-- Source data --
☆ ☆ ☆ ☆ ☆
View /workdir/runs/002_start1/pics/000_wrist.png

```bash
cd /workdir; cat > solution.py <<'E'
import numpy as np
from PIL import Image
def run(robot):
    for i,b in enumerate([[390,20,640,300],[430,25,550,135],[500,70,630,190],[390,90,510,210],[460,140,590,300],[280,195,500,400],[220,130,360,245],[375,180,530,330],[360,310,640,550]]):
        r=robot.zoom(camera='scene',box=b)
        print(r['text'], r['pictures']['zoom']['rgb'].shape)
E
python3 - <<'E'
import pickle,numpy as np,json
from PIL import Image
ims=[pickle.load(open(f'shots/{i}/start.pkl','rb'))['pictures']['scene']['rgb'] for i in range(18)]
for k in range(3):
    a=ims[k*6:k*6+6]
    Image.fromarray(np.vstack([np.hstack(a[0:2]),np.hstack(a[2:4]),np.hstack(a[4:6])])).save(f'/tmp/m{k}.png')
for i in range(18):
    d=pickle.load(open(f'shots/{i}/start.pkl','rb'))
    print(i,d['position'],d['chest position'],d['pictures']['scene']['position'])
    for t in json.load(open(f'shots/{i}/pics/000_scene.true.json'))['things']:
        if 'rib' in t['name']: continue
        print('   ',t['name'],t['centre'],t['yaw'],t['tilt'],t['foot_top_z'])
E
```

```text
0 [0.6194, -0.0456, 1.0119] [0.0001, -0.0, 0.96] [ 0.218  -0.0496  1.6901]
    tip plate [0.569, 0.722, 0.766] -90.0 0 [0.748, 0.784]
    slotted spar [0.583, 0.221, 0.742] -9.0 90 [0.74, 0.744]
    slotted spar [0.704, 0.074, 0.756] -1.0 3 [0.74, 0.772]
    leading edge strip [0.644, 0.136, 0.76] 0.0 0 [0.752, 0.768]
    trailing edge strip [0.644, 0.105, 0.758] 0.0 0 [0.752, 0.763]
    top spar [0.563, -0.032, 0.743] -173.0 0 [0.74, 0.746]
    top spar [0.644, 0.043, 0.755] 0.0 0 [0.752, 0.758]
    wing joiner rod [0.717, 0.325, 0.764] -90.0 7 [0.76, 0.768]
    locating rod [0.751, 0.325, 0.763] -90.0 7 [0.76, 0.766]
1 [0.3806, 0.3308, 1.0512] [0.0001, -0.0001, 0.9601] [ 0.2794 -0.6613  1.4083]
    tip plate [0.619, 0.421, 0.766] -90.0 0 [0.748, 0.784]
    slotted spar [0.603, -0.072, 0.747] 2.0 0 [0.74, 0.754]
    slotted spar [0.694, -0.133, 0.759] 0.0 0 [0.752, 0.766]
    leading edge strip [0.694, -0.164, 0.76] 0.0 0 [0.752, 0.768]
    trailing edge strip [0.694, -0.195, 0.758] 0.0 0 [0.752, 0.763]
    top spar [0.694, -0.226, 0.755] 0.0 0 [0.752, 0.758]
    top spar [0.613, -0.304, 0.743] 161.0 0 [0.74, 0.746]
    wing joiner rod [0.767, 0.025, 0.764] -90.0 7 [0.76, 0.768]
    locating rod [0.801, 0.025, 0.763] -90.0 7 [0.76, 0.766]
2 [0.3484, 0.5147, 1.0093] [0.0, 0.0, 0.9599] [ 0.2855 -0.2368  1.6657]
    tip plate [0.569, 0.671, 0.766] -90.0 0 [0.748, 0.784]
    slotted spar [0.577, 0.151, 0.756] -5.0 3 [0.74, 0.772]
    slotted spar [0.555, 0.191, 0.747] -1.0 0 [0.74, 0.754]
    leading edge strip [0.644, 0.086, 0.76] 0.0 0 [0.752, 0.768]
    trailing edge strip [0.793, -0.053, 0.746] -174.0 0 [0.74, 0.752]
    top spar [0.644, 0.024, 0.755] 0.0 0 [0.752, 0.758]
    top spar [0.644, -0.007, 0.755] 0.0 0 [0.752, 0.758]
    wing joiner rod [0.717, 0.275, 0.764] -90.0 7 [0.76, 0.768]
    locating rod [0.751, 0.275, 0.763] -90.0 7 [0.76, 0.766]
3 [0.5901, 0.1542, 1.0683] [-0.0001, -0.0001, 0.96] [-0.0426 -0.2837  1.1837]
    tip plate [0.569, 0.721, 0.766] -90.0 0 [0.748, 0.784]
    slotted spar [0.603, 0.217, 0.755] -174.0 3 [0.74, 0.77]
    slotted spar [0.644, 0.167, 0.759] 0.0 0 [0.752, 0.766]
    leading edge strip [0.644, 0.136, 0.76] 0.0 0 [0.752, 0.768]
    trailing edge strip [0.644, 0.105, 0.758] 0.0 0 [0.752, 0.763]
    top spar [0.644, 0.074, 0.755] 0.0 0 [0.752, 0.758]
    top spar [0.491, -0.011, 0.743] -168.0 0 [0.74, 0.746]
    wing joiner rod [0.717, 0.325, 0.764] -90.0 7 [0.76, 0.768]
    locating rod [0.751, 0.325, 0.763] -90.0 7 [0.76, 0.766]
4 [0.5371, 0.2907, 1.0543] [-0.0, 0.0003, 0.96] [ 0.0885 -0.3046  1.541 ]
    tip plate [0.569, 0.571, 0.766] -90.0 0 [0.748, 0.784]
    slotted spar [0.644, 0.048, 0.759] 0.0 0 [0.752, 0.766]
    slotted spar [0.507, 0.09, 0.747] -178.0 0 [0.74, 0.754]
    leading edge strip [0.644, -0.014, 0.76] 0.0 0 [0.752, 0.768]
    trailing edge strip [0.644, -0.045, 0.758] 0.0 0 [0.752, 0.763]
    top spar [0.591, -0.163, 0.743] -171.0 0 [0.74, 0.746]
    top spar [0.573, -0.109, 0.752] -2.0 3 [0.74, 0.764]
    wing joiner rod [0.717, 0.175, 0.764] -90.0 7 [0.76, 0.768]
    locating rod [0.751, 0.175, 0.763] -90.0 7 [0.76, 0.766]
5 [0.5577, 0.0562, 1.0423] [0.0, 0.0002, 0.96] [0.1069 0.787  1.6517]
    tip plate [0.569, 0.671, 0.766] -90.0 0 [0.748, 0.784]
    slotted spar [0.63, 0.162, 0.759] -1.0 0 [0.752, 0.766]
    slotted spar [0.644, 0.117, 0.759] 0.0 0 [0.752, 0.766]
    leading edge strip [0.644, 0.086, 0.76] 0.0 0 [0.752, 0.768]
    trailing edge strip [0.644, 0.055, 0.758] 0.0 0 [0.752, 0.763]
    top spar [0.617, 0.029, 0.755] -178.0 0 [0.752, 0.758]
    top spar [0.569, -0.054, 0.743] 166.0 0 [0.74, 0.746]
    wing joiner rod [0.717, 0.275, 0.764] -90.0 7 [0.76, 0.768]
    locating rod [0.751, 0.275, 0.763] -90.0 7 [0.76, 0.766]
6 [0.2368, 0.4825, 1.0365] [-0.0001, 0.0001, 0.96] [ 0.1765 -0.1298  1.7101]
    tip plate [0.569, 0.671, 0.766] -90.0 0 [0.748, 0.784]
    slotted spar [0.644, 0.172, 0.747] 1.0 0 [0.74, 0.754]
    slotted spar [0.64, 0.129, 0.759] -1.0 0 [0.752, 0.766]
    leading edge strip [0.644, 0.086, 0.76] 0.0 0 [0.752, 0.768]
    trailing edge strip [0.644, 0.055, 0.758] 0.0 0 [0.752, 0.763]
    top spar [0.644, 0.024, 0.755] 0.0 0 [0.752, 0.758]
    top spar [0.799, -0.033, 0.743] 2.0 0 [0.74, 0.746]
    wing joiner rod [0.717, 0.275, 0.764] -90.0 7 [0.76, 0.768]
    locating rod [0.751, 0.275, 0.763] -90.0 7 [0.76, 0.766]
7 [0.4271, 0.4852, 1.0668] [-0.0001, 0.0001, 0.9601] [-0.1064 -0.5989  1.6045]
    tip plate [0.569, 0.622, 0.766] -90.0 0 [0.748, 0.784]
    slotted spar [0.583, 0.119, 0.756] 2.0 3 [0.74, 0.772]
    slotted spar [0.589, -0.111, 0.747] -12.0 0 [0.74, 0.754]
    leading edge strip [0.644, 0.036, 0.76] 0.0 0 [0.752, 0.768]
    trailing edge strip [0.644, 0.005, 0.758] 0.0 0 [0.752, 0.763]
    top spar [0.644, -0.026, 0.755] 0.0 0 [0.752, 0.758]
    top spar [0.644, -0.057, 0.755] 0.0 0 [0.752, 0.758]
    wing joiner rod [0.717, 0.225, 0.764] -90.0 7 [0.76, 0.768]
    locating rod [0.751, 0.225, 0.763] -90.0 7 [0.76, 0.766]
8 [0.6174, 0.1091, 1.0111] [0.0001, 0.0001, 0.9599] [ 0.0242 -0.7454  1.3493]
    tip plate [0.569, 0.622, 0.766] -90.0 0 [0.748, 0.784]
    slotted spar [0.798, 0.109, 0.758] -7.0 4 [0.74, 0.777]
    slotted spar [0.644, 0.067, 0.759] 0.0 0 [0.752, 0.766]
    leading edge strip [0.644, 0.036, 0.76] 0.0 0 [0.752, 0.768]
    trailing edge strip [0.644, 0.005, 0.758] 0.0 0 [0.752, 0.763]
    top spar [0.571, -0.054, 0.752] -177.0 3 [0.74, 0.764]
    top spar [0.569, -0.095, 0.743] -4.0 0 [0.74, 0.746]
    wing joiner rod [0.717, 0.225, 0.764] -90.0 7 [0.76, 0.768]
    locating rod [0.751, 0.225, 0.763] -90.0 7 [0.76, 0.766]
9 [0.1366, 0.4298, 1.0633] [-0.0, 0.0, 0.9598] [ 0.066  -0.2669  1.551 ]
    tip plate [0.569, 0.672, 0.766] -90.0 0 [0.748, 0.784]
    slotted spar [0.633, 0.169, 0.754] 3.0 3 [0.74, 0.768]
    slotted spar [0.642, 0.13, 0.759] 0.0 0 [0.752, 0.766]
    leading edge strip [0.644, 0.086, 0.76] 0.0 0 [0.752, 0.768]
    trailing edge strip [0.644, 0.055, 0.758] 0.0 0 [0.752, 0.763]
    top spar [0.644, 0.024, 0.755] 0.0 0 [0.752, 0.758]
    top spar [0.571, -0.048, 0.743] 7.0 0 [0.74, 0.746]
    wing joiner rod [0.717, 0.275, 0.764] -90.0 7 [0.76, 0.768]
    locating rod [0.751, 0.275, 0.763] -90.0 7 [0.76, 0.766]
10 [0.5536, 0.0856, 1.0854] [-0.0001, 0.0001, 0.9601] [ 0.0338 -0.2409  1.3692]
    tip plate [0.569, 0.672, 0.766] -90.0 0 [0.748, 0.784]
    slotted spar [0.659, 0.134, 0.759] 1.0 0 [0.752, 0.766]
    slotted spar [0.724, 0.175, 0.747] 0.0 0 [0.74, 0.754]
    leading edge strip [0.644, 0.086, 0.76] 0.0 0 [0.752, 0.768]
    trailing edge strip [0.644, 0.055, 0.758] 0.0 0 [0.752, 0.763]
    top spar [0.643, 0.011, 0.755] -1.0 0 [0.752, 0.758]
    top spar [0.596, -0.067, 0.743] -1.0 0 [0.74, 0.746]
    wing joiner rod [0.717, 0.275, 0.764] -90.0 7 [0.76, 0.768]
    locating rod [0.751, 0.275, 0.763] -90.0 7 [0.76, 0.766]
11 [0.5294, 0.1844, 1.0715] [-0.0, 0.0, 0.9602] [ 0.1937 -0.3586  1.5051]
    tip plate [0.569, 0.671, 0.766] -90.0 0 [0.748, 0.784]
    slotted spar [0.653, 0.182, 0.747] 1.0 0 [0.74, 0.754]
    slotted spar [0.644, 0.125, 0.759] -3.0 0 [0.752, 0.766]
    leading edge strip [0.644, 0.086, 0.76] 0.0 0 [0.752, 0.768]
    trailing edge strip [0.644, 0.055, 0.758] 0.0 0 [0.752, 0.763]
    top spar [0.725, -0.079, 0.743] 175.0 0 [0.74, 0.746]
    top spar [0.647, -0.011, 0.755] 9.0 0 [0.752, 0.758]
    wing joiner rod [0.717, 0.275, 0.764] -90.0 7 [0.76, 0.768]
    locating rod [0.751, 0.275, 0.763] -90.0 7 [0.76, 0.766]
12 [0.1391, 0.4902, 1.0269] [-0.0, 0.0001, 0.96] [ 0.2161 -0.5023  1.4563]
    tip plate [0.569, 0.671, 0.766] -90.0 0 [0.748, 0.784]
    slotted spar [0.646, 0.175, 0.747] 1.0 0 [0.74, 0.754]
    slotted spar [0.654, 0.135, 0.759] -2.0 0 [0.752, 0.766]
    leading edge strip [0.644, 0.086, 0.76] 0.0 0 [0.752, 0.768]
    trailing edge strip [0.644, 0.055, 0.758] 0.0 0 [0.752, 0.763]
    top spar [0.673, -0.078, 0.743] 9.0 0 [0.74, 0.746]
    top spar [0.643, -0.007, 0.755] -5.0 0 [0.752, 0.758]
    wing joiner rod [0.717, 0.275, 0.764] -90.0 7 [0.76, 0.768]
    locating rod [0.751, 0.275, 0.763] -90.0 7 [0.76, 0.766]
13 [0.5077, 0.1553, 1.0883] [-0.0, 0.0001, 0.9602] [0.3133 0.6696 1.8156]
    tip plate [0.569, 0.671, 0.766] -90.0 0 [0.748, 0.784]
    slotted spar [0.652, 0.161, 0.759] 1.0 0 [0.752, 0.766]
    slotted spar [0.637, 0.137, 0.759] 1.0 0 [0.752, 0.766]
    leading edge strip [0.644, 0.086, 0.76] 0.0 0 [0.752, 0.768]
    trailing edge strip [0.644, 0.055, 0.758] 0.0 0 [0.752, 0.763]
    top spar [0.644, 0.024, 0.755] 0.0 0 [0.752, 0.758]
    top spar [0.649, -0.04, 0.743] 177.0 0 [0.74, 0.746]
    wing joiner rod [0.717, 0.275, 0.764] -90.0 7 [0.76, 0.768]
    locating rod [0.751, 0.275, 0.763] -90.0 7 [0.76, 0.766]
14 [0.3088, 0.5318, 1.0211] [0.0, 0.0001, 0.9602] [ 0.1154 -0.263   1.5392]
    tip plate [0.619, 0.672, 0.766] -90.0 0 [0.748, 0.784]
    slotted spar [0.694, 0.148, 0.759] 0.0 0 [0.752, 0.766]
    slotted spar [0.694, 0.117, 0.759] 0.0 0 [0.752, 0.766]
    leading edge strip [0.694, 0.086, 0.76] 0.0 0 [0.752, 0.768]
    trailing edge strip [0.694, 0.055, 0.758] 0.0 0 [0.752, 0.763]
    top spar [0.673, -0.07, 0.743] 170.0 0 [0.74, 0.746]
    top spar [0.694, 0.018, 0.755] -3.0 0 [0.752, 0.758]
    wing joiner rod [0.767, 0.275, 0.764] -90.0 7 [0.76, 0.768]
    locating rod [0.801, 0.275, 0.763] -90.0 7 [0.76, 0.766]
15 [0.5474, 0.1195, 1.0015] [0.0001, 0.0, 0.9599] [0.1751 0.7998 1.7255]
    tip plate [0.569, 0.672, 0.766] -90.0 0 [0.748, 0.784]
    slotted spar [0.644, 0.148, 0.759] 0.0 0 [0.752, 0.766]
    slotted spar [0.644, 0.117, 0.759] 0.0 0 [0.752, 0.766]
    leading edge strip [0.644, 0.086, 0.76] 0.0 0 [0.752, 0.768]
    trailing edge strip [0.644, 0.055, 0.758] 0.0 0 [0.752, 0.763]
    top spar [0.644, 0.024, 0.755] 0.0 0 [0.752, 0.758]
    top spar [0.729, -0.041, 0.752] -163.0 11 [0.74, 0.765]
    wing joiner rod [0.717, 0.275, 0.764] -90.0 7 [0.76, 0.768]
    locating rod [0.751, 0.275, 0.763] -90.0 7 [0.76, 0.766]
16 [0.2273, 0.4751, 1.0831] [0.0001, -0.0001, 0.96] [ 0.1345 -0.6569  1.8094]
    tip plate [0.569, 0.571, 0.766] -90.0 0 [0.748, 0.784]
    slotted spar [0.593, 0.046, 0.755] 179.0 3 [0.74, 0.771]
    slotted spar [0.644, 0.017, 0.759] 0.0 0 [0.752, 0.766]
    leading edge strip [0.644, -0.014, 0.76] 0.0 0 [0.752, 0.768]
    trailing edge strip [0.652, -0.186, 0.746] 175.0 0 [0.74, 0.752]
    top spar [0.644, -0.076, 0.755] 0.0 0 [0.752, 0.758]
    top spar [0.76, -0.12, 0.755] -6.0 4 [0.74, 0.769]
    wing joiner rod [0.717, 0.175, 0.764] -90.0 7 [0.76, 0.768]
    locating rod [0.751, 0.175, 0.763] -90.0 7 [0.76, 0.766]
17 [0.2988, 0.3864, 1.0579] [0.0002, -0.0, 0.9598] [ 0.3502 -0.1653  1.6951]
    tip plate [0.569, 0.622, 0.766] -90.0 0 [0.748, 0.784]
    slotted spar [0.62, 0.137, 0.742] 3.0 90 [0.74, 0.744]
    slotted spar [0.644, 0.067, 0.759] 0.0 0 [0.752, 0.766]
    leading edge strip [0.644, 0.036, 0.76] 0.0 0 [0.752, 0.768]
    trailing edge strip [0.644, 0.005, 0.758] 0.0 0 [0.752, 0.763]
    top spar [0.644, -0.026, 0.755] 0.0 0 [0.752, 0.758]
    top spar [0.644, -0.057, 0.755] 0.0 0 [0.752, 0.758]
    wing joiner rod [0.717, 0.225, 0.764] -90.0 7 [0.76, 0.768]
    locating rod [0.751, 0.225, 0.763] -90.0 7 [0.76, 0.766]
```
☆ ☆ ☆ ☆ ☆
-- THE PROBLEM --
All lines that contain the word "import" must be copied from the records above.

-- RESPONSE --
import numpy as np
from PIL import Image
import pickle,numpy as np,json
from PIL import Image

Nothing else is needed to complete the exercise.